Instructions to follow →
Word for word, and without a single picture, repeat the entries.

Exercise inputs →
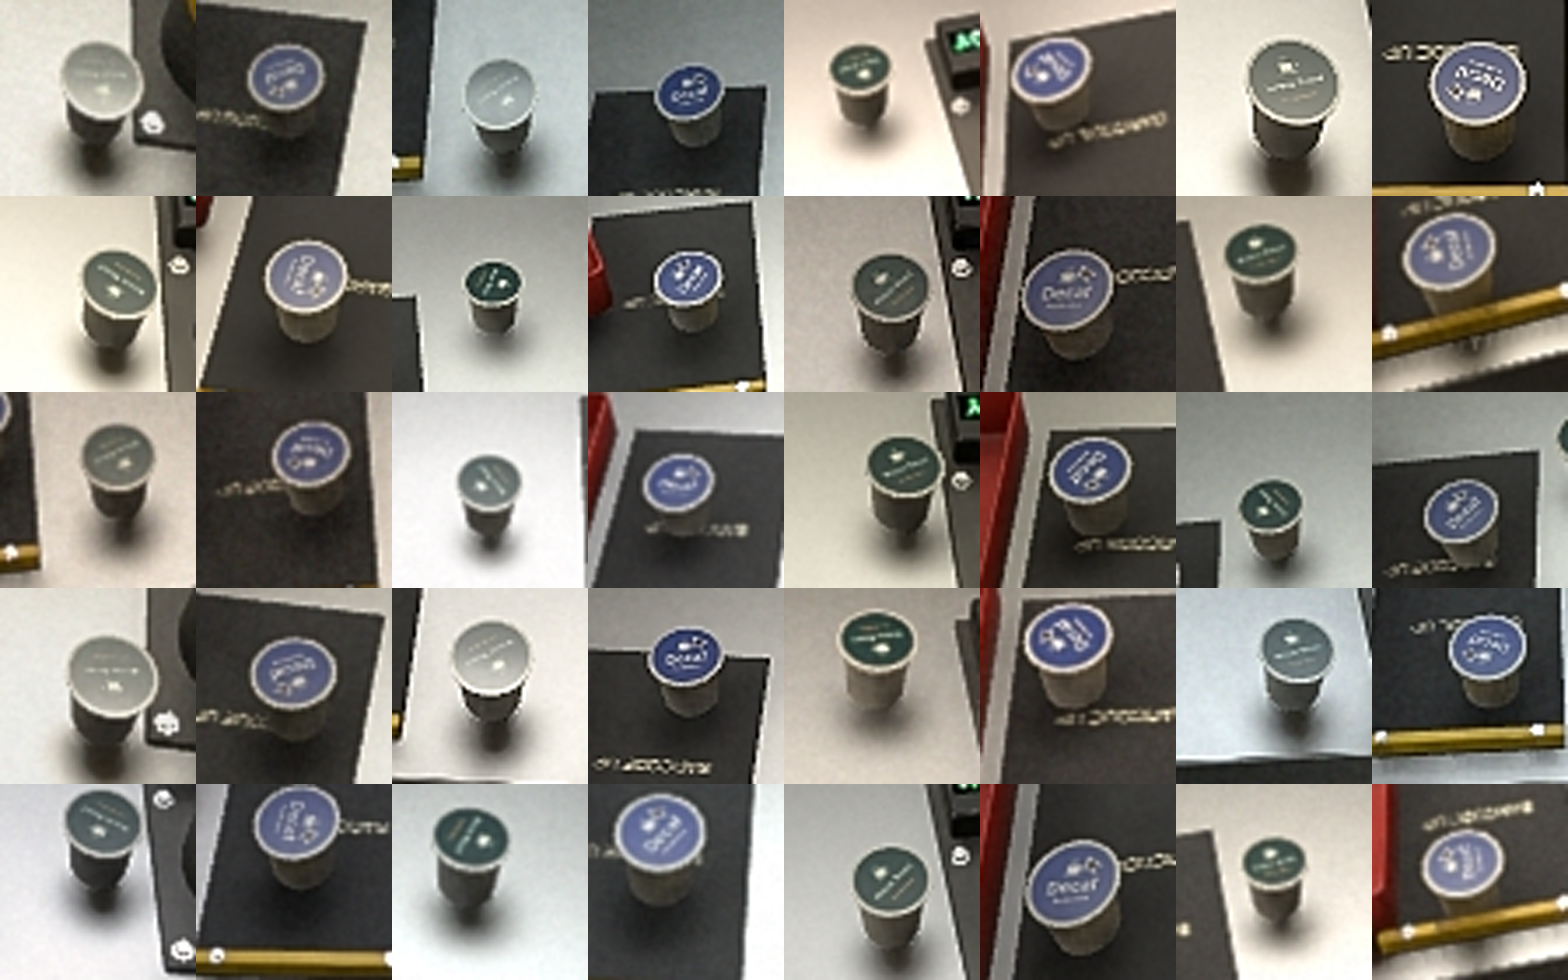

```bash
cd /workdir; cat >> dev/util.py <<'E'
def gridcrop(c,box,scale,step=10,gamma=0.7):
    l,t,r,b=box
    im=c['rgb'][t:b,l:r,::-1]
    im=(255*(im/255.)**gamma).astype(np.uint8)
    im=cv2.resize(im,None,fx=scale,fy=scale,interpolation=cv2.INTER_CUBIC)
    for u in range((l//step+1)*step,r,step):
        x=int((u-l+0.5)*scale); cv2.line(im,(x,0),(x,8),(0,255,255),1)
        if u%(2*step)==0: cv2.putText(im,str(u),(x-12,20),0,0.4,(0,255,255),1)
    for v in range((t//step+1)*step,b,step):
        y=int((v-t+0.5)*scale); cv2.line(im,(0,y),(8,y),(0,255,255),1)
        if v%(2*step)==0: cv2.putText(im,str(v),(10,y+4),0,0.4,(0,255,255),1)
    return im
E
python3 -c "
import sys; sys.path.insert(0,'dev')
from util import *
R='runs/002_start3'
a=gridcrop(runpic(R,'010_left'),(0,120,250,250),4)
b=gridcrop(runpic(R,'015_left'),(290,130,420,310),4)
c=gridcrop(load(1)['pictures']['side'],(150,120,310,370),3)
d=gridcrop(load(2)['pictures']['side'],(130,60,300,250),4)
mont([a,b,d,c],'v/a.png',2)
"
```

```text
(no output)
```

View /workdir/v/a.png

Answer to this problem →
```bash
cd /workdir; cat >> dev/util.py <<'E'
def gridcrop(c,box,scale,step=10,gamma=0.7):
    l,t,r,b=box
    im=c['rgb'][t:b,l:r,::-1]
    im=(255*(im/255.)**gamma).astype(np.uint8)
    im=cv2.resize(im,None,fx=scale,fy=scale,interpolation=cv2.INTER_CUBIC)
    for u in range((l//step+1)*step,r,step):
        x=int((u-l+0.5)*scale); cv2.line(im,(x,0),(x,8),(0,255,255),1)
        if u%(2*step)==0: cv2.putText(im,str(u),(x-12,20),0,0.4,(0,255,255),1)
    for v in range((t//step+1)*step,b,step):
        y=int((v-t+0.5)*scale); cv2.line(im,(0,y),(8,y),(0,255,255),1)
        if v%(2*step)==0: cv2.putText(im,str(v),(10,y+4),0,0.4,(0,255,255),1)
    return im
E
python3 -c "
import sys; sys.path.insert(0,'dev')
from util import *
R='runs/002_start3'
a=gridcrop(runpic(R,'010_left'),(0,120,250,250),4)
b=gridcrop(runpic(R,'015_left'),(290,130,420,310),4)
c=gridcrop(load(1)['pictures']['side'],(150,120,310,370),3)
d=gridcrop(load(2)['pictures']['side'],(130,60,300,250),4)
mont([a,b,d,c],'v/a.png',2)
"
```

```text
(no output)
```

View /workdir/v/a.png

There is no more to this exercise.